CRIPS ÎLE-DE-FRANCE

Chemsex : comprendre et accompagner pour mieux soutenir les publics concernés

Le chemsex est un phénomène en forte progression, qui associe usage de substances psychoactives et sexualité, principalement chez les hommes ayant des rapports sexuels avec des hommes (HSH) mais également dans d’autres groupes. Les professionnels ont un rôle essentiel afin de soutenir les parcours en santé et favoriser l'accès aux ressources de prévention.

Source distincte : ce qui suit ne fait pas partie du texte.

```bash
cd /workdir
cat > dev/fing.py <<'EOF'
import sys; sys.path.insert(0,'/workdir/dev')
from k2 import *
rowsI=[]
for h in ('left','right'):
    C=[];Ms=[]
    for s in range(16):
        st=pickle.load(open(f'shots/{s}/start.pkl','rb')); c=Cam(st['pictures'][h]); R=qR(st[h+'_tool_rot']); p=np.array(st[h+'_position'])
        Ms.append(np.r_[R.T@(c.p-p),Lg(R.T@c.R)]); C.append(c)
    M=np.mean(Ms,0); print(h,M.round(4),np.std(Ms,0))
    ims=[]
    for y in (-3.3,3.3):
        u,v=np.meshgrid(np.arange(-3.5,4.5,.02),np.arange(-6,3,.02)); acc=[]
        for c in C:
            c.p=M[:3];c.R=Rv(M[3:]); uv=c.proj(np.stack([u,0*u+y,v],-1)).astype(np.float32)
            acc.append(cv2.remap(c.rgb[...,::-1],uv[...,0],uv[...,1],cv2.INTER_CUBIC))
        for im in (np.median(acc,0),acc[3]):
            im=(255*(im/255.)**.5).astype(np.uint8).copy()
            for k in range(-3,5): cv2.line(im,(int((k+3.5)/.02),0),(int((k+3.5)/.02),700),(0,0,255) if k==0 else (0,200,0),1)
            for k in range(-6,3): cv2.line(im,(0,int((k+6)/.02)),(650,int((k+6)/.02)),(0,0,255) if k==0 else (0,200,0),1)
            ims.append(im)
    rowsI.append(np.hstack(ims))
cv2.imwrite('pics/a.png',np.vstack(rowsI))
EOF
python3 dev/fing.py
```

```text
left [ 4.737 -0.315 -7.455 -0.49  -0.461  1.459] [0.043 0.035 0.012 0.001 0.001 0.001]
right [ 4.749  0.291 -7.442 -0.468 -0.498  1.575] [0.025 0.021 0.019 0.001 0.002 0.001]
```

Le chemsex concerne une diversité de populations et de profils, et il comporte également des risques infectieux, psychologiques et sociaux. Les professionnels doivent être outillés pour pouvoir proposer un parcours en santé qualitatif tant en termes de prévention, que de réduction des risques ou d’accompagnement.

Comprendre le chemsex : quelques repères

Le chemsex est issu de la contraction de « chemical » et « sex ». Il désigne l’usage intentionnel de substances psychoactives dans un contexte sexuel, principalement chez les hommes ayant des relations sexuelles avec des hommes, mais aussi dans d’autres groupes.

Le chemsex est apparu dans les années 2000 au Royaume-Uni, puis s’est diffusé en Europe, notamment dans les grandes métropoles françaises. 

Cette pratique est favorisée par l’essor des applications de rencontre et l’accès facilité aux substances psychoactives.

Les substances les plus fréquemment utilisées sont :

  • Méthamphétamine
  • GHB/GBL
  • Cathinones
  • Cocaïne
  • Kétamine

Les modes d’administration sont variés : ingestion, sniff, injection (slam), plug (voie rectale). 

Les publics concernés

Diversification des publics concernés

Le chemsex est très majoritairement observé chez les hommes ayant des relations sexuelles avec des hommes (HSH). Selon l’enquête européenne EMIS de 2017, 12,5% des HSH en France et 10,8% en Europe déclaraient avoir pratiqué le chemsex au cours des douze derniers mois. 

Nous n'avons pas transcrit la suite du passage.